De kashayasjerp bedekt onze lichamen; de verschillende voorschriften doordringen ons wezen. Wij hebben hen verkregen dankzij de diepgaande vriendelijkheid van onze leraren en ouderlingen. Als we een kleine verwezenlijking zoeken kunnen we slechts onszelf bevoordelen. Binnenin het Grote Voertuig is onze wens om alle wezens te bevoordelen. Op deze manier kunnen we zowel wereldlijke als wereldoverstijgende leraren en ouderlingen plezieren.

 

Dit is de derde reden en voorwaarde voor het voortbrengen van de aspiratie voor het verwezenlijken van Bodhi.

 

 

  1. De Vriendelijkheid van Donoren

 

Wat is indachtigheid van de vriendelijkheid van donoren? Geeneen van de materialen die we in ons dagelijks leven gebruiken behoord aan ons toe. Pap en rijst voor onze twee maaltijden, kledij voor de vier seizoenen, medicijnen voor onze ziekten – al de onkosten voor onze fysieke behoeften – worden bekostigd door de arbeid van anderen. Om ons te voorzien werken ze hard door de akkers om te ploegen, maar kunnen nauwelijks zelf rondkomen, terwijl wij comfortabel zitten om ons voedsel te ontvangen zijn we nog steeds ontevreden. Onze donoren spinnen en weven zonder te stoppen en ondergaan nog steeds ontberingen, terwijl wij comfortabel zijn met meer kleren dan dat we kunnen dragen. We zijn ons er zelfs ervan onbewust dat we datgene moeten koesteren dat we hebben.

 

Ze leven gedurende hun gehele levens in armzalige en nederige woningen tussen zenuwslopende herrie, terwijl wij in uitgestrekte binnenplaatsen en verlaten hallen verblijven te midden van verfijndheid en rust gedurende het gehele jaar. Ze offeren de vruchten van hun arbeid om onze ijdelheid te bekostigen; hoe kunnen onze harten vredig zijn? Is het redelijk om andermans zijn goederen te gebruiken om onze eigen lichamen te onderhouden? Als we falen om zowel meedogend en wijs te zijn en om onszelf te versieren met zowel zegeningen als wijsheid, zodat de gelovige donoren gezegend worden met vriendelijkheid en levende wezens verlossing verkrijgen, zelfs dan zal één rijstkorrel een schuld veroorzaken. Het zal moeilijk zijn om aan een slechte vergelding te ontsnappen.

 

Dit is de vierde reden en voorwaarde voor het voortbrengen van de aspiratie voor het verwezenlijken van Bodhi.

 

 

  1. De Vriendelijkheid van Levende Wezens

 

Wat is indachtigheid van de vriendelijkheid van levende wezens? Tijdens leven na leven vanaf lang verstreken kalpa’s ben ik en ieder ander levend wezen elkaars vader en moeder geweest.

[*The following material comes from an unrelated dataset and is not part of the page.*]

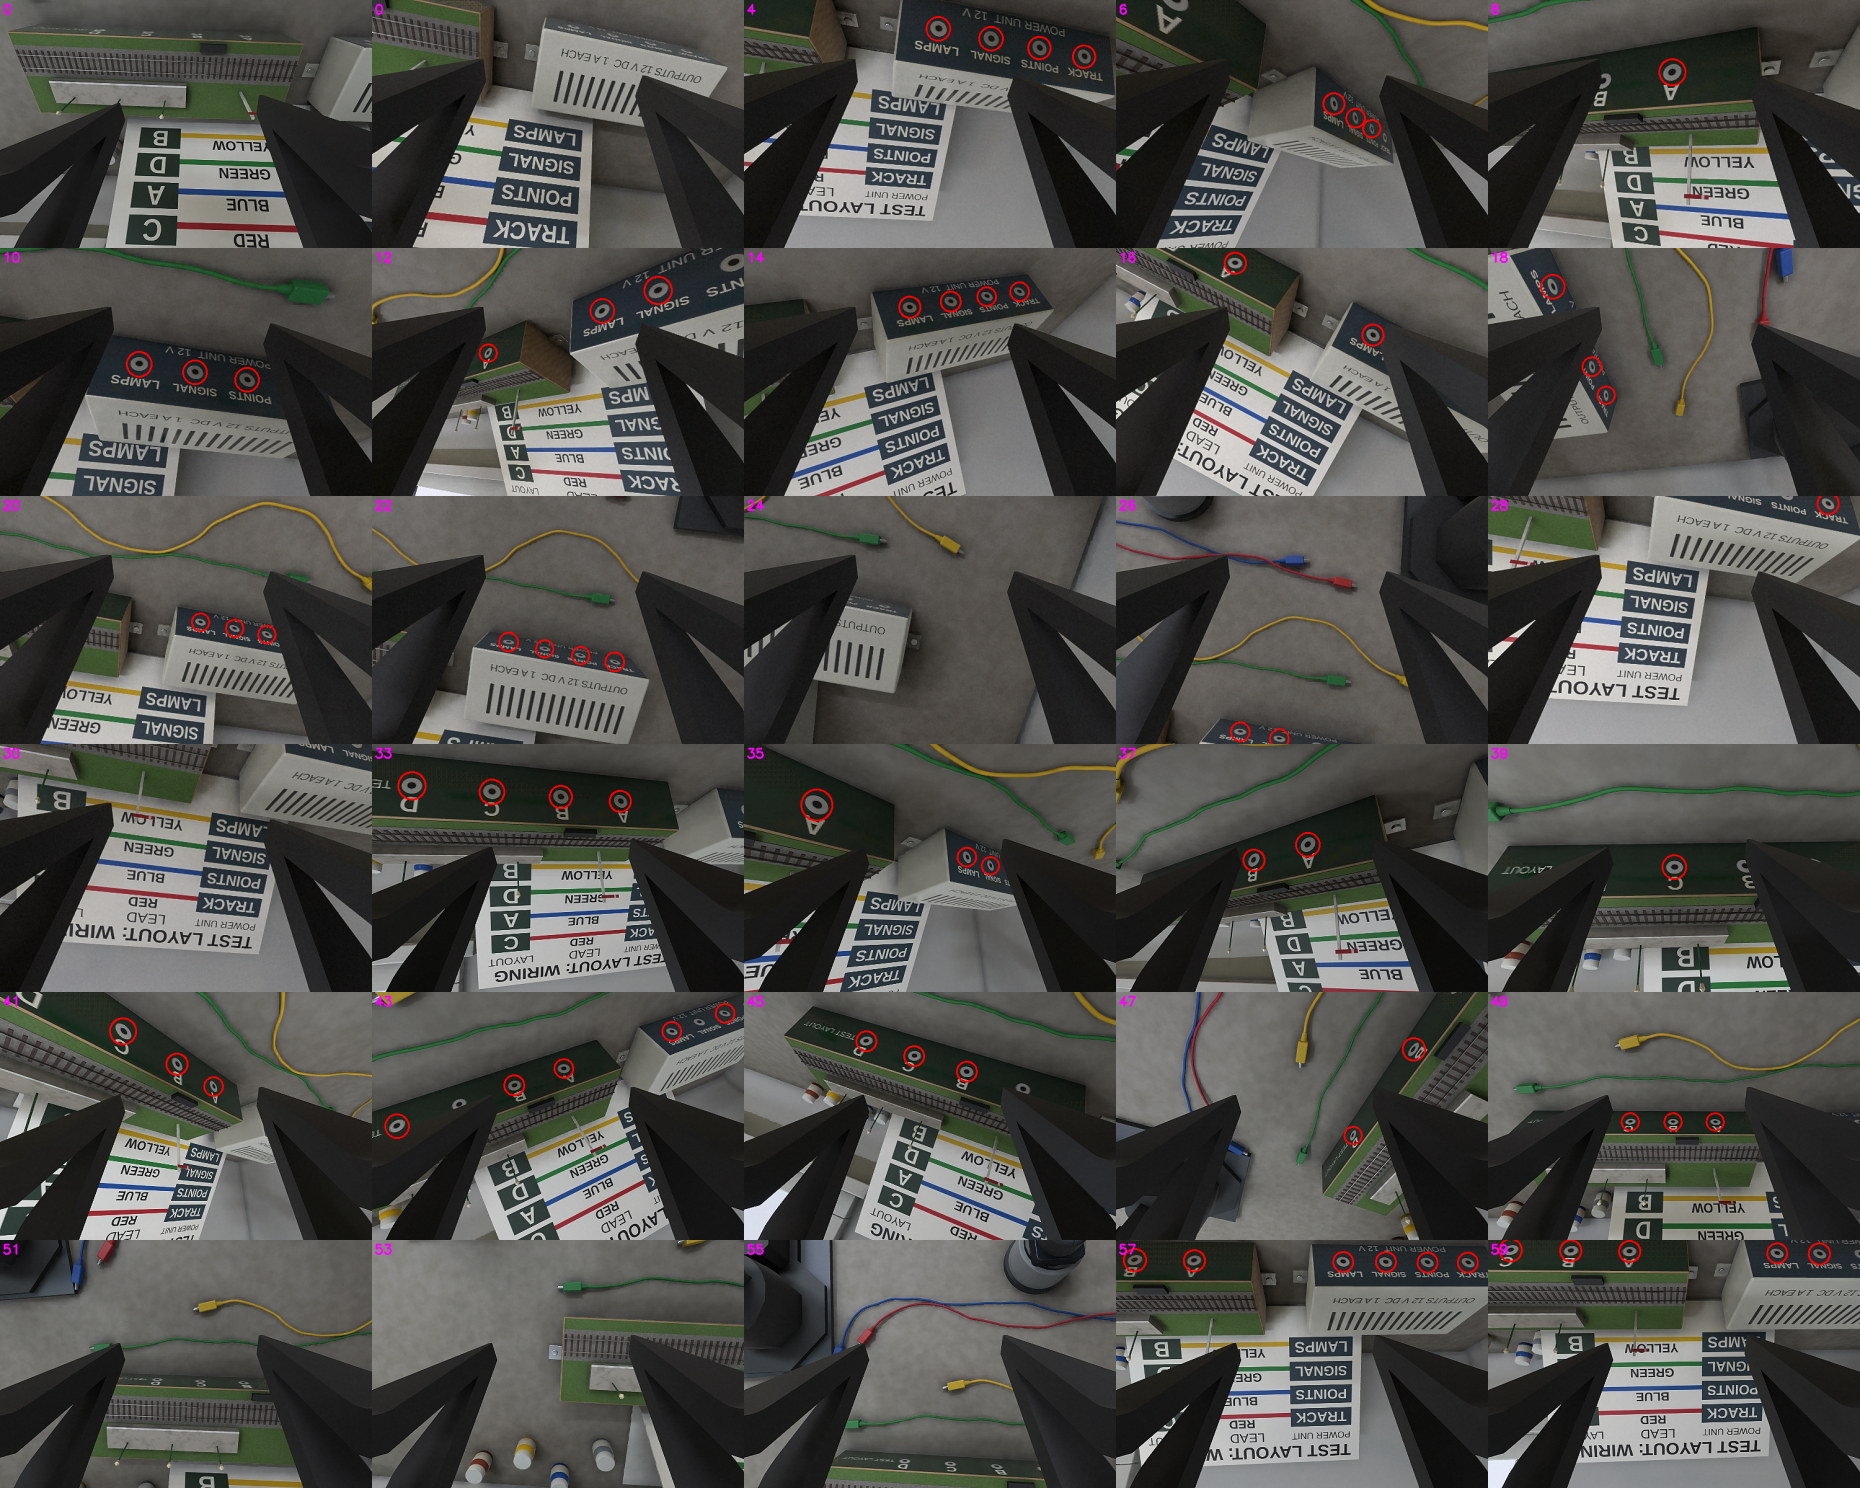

We zijn goed voor elkaar geweest. Ook al heeft het verstrijken van tijd ons nu gescheiden en in onze verwardheid herkennen we elkaar niet meer, het is enkel logisch dat we hen terugbetalen voor hun moeite. Hoe kunnen we weten of dat we gedurende vorige levens zonen waren van degene die nu vacht en hoorns dragen? Hoe kunnen we weten of dat degene die nu over de vloer kruipen en in de lucht vliegen niet onze vaders waren gedurende vorige levens?

 

Onze ouders waakte onafgebroken over ons maar we verlieten hen toen we jong waren; we zijn opgegroeid en zijn hun gezichten vergeten. Hoeveel minder herinneren we onze families en vrienden van vorige leven, en nu is het moeilijk om ons te herinneren of we eens Smith of Jones hebben geheten. Terwijl onze voorouders in de hellen huilen en schreeuwen of continue als hongerige geesten worden herboren, wie is zich bewust van hun lijden en pijn? Ze vergaan van de honger; wie hoort hun smeekbede? Ik kan hun niet zien of horen maar ze moeten naar redding en bevrijding aan het zoeken zijn. De Soetra’s verhelderen deze situatie met uitzonderlijke helderheid. Enkel de Boeddha kan deze woorden gesproken hebben. Hoe kunnen mensen met onjuiste zienswijzen zich hiervan bewust zijn?

 

Om deze redenen zien Bodhisattva’s, dat zelfs maden en mieren hun ouders waren in vorige levens en de potentie hebben om in de toekomst Boeddha’s te worden. Ze bedenken altijd manieren om hen te helpen en herinneren om hun vriendelijkheid terug te betalen.

 

Dit is de vijfde reden en voorwaarde voor het voortbrengen van de aspiratie voor het verwezenlijken van Bodhi.

 

 

  1. Het Lijden in Geboorte en Sterven

 

Wat is indachtigheid van het lijden in geboorte en sterven? Sinds verre kalpa’s in het verleden zijn levende wezens en ik altijd verwikkeld geweest in geboorte en sterven en hebben geen bevrijding verkregen. Ofwel onder mensen of in de hemelen, in deze wereld of een andere, we zijn ontelbare keren gestegen en gedaald. We stijgen of dalen in een ogenblik – plotseling een god, plotseling een mens, plotseling een dier, een hongerige geest of een bewoner van de hellen.

 

We verlaten de zwarte poort in de ochtend maar keren s’avonds terug. We klimmen voor een korte tijd uit de put van ijzer maar vallen er dan weer terug in. Terwijl we de berg van messen beklimmen worden onze lichamen gesneden totdat er geen enkel stukje vlees overblijft. Bij het beklimmen van de boom van zwaarden worden onze harten opengesneden. Het hete ijzer stilt onze honger niet; bij het doorslikken worden de lever en ingewanden verbrand. Het brouwsel van kokend koper lest onze dorst niet; bij het drinken wordt het vlees en de botten opgelost. Scherpen zagen zagen het lichaam aan stukken; eenmaal in stukken komt het weer samen. Slimme winden blaast het lichaam; het sterft maar keert weer snel terug tot leven. In de stad van razend vuur, ondergaan we de geluiden van bloedstollende kreten en gejammer. In de pot van kokend olie horen we enkel geschreeuw van ondragelijke pijn. Het lichaam begint te bevriezen en te verharden en lijkt op een blauwe lotusbloem die een knop vormt. Dan breekt het vlees en de adders open zodat het lichaam op een rode lotusbloem in bloei lijkt.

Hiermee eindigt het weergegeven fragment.